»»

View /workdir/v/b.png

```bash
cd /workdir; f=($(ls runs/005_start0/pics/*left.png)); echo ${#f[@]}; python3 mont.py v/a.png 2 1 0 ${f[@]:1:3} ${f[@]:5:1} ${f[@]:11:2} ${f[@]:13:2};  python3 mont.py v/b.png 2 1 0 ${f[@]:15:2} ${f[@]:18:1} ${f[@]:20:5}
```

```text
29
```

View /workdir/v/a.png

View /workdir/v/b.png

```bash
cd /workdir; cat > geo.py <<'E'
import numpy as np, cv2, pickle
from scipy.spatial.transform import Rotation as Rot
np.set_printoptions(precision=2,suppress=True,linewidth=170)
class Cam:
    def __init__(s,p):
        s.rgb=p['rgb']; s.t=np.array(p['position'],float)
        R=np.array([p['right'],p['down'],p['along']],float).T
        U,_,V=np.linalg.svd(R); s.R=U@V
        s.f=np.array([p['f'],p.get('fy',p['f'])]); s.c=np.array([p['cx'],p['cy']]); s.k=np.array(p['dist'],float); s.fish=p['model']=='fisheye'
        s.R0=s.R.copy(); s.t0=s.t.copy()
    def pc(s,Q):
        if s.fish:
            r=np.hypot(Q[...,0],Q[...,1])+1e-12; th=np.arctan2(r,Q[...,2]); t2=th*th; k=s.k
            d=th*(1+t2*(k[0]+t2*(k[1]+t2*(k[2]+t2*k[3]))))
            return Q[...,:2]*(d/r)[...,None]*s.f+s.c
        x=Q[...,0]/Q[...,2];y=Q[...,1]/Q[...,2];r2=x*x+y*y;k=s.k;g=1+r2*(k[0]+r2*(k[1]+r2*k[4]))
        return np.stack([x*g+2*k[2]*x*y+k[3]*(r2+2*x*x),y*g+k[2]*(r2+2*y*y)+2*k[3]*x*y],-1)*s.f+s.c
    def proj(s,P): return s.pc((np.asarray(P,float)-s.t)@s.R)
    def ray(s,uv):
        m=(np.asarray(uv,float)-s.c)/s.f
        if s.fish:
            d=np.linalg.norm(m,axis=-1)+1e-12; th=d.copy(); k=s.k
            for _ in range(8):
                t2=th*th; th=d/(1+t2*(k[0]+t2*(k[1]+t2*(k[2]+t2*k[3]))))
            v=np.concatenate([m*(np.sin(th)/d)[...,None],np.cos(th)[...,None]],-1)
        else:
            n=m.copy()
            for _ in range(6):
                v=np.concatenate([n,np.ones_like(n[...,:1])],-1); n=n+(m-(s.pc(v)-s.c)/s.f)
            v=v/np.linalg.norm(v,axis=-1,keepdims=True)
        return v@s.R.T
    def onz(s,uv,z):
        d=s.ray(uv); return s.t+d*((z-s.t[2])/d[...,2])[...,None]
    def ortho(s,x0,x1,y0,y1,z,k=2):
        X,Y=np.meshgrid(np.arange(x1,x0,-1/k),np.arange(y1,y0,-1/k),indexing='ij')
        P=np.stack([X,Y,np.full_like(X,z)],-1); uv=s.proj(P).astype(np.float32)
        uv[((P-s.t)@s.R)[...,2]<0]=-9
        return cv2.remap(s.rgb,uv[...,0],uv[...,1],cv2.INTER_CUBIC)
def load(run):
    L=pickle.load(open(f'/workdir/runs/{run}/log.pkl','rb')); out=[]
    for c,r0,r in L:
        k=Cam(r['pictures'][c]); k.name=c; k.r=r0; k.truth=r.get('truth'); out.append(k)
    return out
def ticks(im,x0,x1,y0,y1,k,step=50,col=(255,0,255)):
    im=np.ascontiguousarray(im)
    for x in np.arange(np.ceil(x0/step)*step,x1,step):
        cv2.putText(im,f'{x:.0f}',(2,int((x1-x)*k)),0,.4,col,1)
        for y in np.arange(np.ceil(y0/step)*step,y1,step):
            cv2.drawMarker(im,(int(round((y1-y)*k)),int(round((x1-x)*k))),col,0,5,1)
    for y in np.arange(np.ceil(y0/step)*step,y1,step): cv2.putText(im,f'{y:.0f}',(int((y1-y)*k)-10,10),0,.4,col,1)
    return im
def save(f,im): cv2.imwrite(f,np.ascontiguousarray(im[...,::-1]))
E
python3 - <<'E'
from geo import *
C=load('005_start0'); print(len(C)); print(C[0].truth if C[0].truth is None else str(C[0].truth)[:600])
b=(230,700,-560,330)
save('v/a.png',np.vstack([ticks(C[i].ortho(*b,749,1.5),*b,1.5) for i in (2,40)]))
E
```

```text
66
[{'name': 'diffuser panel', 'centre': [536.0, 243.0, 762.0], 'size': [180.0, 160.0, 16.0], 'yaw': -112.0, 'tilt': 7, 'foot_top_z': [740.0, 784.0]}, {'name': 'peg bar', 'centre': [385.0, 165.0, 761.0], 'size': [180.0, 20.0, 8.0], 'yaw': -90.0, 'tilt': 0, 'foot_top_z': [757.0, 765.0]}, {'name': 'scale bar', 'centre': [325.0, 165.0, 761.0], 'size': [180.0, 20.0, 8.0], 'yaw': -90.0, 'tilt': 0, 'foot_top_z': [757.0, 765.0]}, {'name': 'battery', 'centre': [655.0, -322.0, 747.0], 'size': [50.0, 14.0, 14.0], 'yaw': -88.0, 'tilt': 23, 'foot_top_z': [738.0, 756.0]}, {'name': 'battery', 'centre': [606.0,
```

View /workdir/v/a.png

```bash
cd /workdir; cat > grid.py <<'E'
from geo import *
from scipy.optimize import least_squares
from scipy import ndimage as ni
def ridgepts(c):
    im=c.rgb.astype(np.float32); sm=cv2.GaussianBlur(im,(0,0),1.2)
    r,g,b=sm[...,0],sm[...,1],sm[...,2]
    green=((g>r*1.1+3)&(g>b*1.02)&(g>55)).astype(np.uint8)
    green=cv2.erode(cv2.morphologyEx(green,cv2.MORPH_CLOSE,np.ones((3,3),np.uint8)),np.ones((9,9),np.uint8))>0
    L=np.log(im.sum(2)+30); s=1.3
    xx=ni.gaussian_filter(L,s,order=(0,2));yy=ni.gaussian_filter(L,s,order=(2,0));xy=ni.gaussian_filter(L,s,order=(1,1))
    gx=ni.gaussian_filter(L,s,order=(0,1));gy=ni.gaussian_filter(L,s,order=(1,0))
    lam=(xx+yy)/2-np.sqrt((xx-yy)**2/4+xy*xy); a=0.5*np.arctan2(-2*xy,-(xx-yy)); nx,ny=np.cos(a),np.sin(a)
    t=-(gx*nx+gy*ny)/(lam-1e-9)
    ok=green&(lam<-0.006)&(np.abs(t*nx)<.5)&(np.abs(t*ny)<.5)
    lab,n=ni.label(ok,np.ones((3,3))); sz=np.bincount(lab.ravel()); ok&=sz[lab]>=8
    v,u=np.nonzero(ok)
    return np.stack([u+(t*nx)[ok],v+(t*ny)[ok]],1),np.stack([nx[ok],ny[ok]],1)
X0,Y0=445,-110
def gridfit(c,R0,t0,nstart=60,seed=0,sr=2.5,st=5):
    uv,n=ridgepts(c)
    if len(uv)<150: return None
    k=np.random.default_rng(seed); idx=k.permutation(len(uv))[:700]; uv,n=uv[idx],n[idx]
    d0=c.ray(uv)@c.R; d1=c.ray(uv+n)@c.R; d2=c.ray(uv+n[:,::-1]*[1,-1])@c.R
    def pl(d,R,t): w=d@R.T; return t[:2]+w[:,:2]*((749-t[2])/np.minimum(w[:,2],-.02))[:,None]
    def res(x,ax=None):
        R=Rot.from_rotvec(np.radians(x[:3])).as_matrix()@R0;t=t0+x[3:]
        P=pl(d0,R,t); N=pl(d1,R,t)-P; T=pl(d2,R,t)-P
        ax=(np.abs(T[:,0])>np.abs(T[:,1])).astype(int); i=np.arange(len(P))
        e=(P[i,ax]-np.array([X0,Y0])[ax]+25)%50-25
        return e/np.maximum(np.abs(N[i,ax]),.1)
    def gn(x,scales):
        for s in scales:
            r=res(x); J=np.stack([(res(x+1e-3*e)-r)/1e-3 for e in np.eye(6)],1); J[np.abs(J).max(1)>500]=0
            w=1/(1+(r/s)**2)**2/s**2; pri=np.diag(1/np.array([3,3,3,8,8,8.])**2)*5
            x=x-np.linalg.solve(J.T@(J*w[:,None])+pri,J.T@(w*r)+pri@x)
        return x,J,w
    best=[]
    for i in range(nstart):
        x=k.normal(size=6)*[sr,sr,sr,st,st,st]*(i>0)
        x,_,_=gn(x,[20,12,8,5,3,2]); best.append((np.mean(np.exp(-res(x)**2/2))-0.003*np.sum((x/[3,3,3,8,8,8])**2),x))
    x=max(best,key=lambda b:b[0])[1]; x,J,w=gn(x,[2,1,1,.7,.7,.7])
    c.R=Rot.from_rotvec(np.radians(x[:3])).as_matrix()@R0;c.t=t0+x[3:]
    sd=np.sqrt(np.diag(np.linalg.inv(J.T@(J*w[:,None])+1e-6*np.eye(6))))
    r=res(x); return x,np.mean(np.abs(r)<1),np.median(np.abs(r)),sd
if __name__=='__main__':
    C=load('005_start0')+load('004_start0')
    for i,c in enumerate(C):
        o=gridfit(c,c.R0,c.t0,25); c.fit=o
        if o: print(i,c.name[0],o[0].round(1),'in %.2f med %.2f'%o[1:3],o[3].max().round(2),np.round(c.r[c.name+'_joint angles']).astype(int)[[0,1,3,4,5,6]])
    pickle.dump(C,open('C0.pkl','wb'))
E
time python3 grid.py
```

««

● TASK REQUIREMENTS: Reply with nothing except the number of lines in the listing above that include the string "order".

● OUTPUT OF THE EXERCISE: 2